April 16, 2010 / 9:54 AM / 8 years ago

Pension Corp eyes property and hedge funds

LONDON (Reuters) - Pension Corp, the specialist insurer, is making a first foray into property and has upped its hedge funds exposure as part of a broad effort to diversify a largely fixed-income and cash-oriented strategy.

Rob Sewell, chief financial officer, told Reuters the group could invest up to 100 million pounds in its first allocation to property.

“We look at (real estate) as a market that is beginning to recover. As an asset class, it is one we are beginning to look at as somewhere we could at least dip our toe in 2010,” he said.

The insurer, which takes on assets from pension schemes as part of deals to insure pension liabilities, has 3.5 billion pounds under management. It has also beefed up its private equity and hedge fund investment to 100 million pounds from an original allocation of about 20 million in 2008.

Pension Corp now has a 10 percent allocation to hedge funds and private equity.

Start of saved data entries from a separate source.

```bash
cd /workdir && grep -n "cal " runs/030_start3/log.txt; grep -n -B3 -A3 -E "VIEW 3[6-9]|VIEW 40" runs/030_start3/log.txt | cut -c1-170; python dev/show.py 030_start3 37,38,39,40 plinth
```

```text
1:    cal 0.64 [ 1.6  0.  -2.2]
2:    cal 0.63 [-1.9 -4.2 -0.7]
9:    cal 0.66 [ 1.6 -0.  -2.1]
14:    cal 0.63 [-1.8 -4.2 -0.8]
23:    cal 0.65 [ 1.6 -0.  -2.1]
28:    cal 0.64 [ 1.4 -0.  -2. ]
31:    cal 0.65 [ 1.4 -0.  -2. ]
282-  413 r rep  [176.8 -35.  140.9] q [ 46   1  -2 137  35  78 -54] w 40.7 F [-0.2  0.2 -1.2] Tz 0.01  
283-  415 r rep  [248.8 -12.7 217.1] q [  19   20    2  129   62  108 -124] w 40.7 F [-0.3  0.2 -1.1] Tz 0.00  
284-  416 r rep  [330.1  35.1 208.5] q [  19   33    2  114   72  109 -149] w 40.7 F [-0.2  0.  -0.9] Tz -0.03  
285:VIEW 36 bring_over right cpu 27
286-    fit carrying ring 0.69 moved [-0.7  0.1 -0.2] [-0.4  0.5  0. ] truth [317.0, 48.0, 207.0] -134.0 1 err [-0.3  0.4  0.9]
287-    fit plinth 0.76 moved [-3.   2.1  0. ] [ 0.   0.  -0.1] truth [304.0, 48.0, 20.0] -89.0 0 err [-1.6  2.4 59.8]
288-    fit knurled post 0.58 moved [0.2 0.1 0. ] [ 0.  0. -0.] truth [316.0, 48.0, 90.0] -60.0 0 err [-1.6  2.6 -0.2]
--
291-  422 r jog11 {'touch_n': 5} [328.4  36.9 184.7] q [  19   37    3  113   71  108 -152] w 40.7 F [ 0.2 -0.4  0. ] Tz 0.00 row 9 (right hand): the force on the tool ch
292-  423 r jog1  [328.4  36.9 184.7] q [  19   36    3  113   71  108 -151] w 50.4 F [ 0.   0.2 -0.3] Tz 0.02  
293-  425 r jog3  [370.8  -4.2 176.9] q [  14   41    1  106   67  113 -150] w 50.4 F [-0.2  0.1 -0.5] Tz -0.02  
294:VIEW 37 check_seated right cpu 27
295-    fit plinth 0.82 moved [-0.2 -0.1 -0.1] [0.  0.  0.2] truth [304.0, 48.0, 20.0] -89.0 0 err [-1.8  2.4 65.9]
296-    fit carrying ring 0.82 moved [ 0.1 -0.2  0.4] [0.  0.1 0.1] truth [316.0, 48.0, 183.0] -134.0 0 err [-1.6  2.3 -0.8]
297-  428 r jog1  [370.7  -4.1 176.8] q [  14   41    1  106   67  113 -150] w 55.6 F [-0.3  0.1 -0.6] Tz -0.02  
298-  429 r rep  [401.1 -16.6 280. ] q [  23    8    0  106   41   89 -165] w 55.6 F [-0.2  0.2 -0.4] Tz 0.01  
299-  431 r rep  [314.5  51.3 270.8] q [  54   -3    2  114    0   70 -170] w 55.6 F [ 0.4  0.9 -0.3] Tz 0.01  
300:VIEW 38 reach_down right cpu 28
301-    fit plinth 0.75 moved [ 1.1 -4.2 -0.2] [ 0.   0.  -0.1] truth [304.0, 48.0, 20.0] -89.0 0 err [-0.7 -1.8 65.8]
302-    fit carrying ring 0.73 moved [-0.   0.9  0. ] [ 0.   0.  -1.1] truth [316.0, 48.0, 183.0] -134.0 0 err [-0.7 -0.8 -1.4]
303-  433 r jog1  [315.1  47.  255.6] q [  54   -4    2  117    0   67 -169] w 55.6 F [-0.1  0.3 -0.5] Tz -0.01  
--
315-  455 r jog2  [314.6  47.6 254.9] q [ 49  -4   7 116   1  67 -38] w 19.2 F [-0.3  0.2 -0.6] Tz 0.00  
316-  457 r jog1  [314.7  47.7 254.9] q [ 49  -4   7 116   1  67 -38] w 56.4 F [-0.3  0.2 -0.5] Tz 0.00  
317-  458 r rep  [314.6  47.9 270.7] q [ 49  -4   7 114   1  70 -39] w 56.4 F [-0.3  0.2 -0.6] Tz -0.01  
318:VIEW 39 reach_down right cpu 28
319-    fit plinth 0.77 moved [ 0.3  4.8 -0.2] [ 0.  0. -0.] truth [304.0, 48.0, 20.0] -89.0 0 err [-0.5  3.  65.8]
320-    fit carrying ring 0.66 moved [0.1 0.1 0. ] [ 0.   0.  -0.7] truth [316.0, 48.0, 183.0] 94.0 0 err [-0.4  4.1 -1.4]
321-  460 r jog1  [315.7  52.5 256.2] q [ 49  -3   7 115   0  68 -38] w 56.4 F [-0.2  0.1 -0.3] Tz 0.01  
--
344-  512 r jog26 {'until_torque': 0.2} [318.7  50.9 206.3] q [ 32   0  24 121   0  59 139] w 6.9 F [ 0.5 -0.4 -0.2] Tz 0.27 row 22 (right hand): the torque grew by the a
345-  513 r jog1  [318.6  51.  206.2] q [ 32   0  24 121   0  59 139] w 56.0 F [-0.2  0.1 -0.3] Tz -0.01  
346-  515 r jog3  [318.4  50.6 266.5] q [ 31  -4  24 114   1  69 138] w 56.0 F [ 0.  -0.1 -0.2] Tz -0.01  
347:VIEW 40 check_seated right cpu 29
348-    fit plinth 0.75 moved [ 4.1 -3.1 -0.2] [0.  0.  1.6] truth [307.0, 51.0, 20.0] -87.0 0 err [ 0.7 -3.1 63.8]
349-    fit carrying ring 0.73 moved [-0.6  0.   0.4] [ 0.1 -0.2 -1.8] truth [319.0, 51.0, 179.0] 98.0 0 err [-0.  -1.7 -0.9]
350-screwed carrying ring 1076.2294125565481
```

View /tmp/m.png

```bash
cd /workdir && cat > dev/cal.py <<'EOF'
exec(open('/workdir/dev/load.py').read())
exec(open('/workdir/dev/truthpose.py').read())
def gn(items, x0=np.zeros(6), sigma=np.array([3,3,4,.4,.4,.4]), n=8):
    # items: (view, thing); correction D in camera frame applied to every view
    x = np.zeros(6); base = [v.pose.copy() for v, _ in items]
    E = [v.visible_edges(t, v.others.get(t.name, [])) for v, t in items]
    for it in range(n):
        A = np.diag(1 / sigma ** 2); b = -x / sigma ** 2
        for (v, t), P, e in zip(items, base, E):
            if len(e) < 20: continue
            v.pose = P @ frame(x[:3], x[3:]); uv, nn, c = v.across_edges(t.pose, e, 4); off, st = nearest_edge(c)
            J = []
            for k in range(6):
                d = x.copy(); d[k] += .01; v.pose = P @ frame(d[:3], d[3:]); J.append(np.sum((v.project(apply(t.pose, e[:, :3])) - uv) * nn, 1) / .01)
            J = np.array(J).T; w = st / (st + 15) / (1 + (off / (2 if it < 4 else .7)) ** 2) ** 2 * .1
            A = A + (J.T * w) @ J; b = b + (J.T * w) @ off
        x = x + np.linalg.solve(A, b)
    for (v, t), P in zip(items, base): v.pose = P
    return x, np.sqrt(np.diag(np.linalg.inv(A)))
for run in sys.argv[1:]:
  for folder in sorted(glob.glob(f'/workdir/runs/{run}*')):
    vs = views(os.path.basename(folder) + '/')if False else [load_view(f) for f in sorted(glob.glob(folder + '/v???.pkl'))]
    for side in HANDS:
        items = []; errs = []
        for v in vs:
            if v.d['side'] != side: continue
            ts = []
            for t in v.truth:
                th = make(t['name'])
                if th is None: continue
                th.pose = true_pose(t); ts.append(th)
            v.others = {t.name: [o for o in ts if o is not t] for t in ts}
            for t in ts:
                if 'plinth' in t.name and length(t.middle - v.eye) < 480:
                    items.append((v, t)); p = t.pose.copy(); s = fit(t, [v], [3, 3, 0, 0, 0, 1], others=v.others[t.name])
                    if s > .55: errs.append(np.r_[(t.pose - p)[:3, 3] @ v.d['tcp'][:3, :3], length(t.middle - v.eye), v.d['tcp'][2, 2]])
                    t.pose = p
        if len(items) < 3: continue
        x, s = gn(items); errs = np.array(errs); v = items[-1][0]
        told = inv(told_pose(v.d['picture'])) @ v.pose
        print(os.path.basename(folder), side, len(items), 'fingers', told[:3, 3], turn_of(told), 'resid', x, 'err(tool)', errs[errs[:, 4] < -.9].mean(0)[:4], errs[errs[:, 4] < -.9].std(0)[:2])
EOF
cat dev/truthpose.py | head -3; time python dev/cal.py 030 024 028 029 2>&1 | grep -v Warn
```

The diversification is a departure from the insurer’s traditional investment model and sets it apart from other players in the pensions insurance market, which mainly rely on fixed income and cash.

The move towards real estate, hedge funds and private equity shows a desire to reap investment returns in different market environments and echoes a broad pension industry trend to widen out the asset base to protect against volatility and seek returns to help pay pensioners who are living longer.

For most of 2008, Pension Corp had less than 25 percent invested in corporate bonds, with the balance in cash and gilts.

It has now cut its exposure to cash, gilts and government-backed securities to around 35 percent, with the bulk of the balance invested in sterling-denominated corporate bonds.

“It is good to have diversification, but we still maintain a large amount of cash and gilts. Our portfolio will remain a portfolio which has a strong showing for gilts and liquidity, because we like it,” Sewell said.

The company does not plan any expansion in its equity portfolio, which stands at about 20 million pounds, he added.

Sewell predicted the insurer’s business will return to pre-crisis levels in 2010, writing new policies on “at least” 1.6 billion pounds worth of assets, after slipping to 1.1 billion in 2009 as the market was impacted by the crisis.